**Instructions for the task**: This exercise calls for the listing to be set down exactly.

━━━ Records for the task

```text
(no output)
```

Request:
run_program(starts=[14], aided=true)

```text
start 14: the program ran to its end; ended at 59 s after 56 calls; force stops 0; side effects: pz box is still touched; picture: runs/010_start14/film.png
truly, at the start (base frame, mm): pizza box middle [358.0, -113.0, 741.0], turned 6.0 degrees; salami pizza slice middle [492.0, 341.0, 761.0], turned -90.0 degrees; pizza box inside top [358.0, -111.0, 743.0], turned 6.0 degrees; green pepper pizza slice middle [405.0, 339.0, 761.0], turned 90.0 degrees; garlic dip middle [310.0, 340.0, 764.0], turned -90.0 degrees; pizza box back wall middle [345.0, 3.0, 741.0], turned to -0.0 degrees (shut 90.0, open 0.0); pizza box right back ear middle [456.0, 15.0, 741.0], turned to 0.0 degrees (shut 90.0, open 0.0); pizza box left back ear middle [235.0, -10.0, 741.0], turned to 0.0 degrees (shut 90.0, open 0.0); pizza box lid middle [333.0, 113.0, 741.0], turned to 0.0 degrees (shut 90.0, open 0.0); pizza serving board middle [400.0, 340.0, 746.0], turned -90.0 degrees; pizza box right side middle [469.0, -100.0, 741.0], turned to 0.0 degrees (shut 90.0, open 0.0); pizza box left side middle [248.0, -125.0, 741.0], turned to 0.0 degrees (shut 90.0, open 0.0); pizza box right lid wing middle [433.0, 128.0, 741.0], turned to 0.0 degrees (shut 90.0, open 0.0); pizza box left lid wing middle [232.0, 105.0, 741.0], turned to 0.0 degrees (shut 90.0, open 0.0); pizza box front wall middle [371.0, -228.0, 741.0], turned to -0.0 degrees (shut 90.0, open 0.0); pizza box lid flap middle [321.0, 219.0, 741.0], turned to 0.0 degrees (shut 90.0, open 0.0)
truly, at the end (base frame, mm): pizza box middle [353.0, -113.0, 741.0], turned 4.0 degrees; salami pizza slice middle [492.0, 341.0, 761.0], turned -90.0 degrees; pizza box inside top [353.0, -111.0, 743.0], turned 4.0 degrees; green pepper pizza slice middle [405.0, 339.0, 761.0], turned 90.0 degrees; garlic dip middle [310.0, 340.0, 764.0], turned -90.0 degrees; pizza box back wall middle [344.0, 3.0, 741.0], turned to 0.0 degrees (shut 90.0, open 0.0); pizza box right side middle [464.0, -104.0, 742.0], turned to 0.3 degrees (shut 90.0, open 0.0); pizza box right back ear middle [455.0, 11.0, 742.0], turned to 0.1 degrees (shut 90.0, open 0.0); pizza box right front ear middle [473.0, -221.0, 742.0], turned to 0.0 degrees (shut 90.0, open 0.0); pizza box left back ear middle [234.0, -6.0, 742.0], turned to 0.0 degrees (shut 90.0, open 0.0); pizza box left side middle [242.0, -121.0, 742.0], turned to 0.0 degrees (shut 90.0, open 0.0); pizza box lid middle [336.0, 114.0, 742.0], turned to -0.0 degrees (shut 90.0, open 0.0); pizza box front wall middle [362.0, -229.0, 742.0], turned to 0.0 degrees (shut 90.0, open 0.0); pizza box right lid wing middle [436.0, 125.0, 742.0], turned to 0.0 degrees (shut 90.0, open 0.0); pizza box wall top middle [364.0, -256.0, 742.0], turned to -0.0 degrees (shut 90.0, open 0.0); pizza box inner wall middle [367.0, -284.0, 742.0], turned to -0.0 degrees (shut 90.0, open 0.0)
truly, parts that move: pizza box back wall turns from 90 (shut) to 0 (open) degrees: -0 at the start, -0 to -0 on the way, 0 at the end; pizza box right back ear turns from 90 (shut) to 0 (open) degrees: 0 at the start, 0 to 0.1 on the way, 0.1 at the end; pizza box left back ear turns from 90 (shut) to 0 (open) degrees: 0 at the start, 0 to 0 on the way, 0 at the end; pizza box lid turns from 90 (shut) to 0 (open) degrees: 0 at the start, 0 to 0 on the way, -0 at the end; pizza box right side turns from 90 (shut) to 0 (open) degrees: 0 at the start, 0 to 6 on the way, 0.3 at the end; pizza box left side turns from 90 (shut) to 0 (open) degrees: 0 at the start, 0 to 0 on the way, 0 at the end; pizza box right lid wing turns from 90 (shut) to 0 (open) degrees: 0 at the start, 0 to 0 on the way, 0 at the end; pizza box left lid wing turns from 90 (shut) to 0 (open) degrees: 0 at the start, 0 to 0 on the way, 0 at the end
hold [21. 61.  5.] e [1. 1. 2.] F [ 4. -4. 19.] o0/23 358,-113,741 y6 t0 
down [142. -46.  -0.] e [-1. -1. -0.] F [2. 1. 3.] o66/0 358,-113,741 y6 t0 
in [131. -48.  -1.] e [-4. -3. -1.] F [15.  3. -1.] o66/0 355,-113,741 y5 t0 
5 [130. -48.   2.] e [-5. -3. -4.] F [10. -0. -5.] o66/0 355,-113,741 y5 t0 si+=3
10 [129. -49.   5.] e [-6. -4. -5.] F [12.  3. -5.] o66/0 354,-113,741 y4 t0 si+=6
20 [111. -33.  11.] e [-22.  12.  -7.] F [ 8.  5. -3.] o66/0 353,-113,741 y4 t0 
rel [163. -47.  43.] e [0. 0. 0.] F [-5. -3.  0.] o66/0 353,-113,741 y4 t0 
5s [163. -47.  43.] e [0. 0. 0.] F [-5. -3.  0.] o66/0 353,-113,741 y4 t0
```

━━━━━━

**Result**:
```text
(no output)
```

Request:
run_program(starts=[14], aided=true)

```text
start 14: the program ran to its end; ended at 59 s after 56 calls; force stops 0; side effects: pz box is still touched; picture: runs/010_start14/film.png
truly, at the start (base frame, mm): pizza box middle [358.0, -113.0, 741.0], turned 6.0 degrees; salami pizza slice middle [492.0, 341.0, 761.0], turned -90.0 degrees; pizza box inside top [358.0, -111.0, 743.0], turned 6.0 degrees; green pepper pizza slice middle [405.0, 339.0, 761.0], turned 90.0 degrees; garlic dip middle [310.0, 340.0, 764.0], turned -90.0 degrees; pizza box back wall middle [345.0, 3.0, 741.0], turned to -0.0 degrees (shut 90.0, open 0.0); pizza box right back ear middle [456.0, 15.0, 741.0], turned to 0.0 degrees (shut 90.0, open 0.0); pizza box left back ear middle [235.0, -10.0, 741.0], turned to 0.0 degrees (shut 90.0, open 0.0); pizza box lid middle [333.0, 113.0, 741.0], turned to 0.0 degrees (shut 90.0, open 0.0); pizza serving board middle [400.0, 340.0, 746.0], turned -90.0 degrees; pizza box right side middle [469.0, -100.0, 741.0], turned to 0.0 degrees (shut 90.0, open 0.0); pizza box left side middle [248.0, -125.0, 741.0], turned to 0.0 degrees (shut 90.0, open 0.0); pizza box right lid wing middle [433.0, 128.0, 741.0], turned to 0.0 degrees (shut 90.0, open 0.0); pizza box left lid wing middle [232.0, 105.0, 741.0], turned to 0.0 degrees (shut 90.0, open 0.0); pizza box front wall middle [371.0, -228.0, 741.0], turned to -0.0 degrees (shut 90.0, open 0.0); pizza box lid flap middle [321.0, 219.0, 741.0], turned to 0.0 degrees (shut 90.0, open 0.0)
truly, at the end (base frame, mm): pizza box middle [353.0, -113.0, 741.0], turned 4.0 degrees; salami pizza slice middle [492.0, 341.0, 761.0], turned -90.0 degrees; pizza box inside top [353.0, -111.0, 743.0], turned 4.0 degrees; green pepper pizza slice middle [405.0, 339.0, 761.0], turned 90.0 degrees; garlic dip middle [310.0, 340.0, 764.0], turned -90.0 degrees; pizza box back wall middle [344.0, 3.0, 741.0], turned to 0.0 degrees (shut 90.0, open 0.0); pizza box right side middle [464.0, -104.0, 742.0], turned to 0.3 degrees (shut 90.0, open 0.0); pizza box right back ear middle [455.0, 11.0, 742.0], turned to 0.1 degrees (shut 90.0, open 0.0); pizza box right front ear middle [473.0, -221.0, 742.0], turned to 0.0 degrees (shut 90.0, open 0.0); pizza box left back ear middle [234.0, -6.0, 742.0], turned to 0.0 degrees (shut 90.0, open 0.0); pizza box left side middle [242.0, -121.0, 742.0], turned to 0.0 degrees (shut 90.0, open 0.0); pizza box lid middle [336.0, 114.0, 742.0], turned to -0.0 degrees (shut 90.0, open 0.0); pizza box front wall middle [362.0, -229.0, 742.0], turned to 0.0 degrees (shut 90.0, open 0.0); pizza box right lid wing middle [436.0, 125.0, 742.0], turned to 0.0 degrees (shut 90.0, open 0.0); pizza box wall top middle [364.0, -256.0, 742.0], turned to -0.0 degrees (shut 90.0, open 0.0); pizza box inner wall middle [367.0, -284.0, 742.0], turned to -0.0 degrees (shut 90.0, open 0.0)
truly, parts that move: pizza box back wall turns from 90 (shut) to 0 (open) degrees: -0 at the start, -0 to -0 on the way, 0 at the end; pizza box right back ear turns from 90 (shut) to 0 (open) degrees: 0 at the start, 0 to 0.1 on the way, 0.1 at the end; pizza box left back ear turns from 90 (shut) to 0 (open) degrees: 0 at the start, 0 to 0 on the way, 0 at the end; pizza box lid turns from 90 (shut) to 0 (open) degrees: 0 at the start, 0 to 0 on the way, -0 at the end; pizza box right side turns from 90 (shut) to 0 (open) degrees: 0 at the start, 0 to 6 on the way, 0.3 at the end; pizza box left side turns from 90 (shut) to 0 (open) degrees: 0 at the start, 0 to 0 on the way, 0 at the end; pizza box right lid wing turns from 90 (shut) to 0 (open) degrees: 0 at the start, 0 to 0 on the way, 0 at the end; pizza box left lid wing turns from 90 (shut) to 0 (open) degrees: 0 at the start, 0 to 0 on the way, 0 at the end
hold [21. 61.  5.] e [1. 1. 2.] F [ 4. -4. 19.] o0/23 358,-113,741 y6 t0 
down [142. -46.  -0.] e [-1. -1. -0.] F [2. 1. 3.] o66/0 358,-113,741 y6 t0 
in [131. -48.  -1.] e [-4. -3. -1.] F [15.  3. -1.] o66/0 355,-113,741 y5 t0 
5 [130. -48.   2.] e [-5. -3. -4.] F [10. -0. -5.] o66/0 355,-113,741 y5 t0 si+=3
10 [129. -49.   5.] e [-6. -4. -5.] F [12.  3. -5.] o66/0 354,-113,741 y4 t0 si+=6
20 [111. -33.  11.] e [-22.  12.  -7.] F [ 8.  5. -3.] o66/0 353,-113,741 y4 t0 
rel [163. -47.  43.] e [0. 0. 0.] F [-5. -3.  0.] o66/0 353,-113,741 y4 t0 
5s [163. -47.  43.] e [0. 0. 0.] F [-5. -3.  0.] o66/0 353,-113,741 y4 t0
```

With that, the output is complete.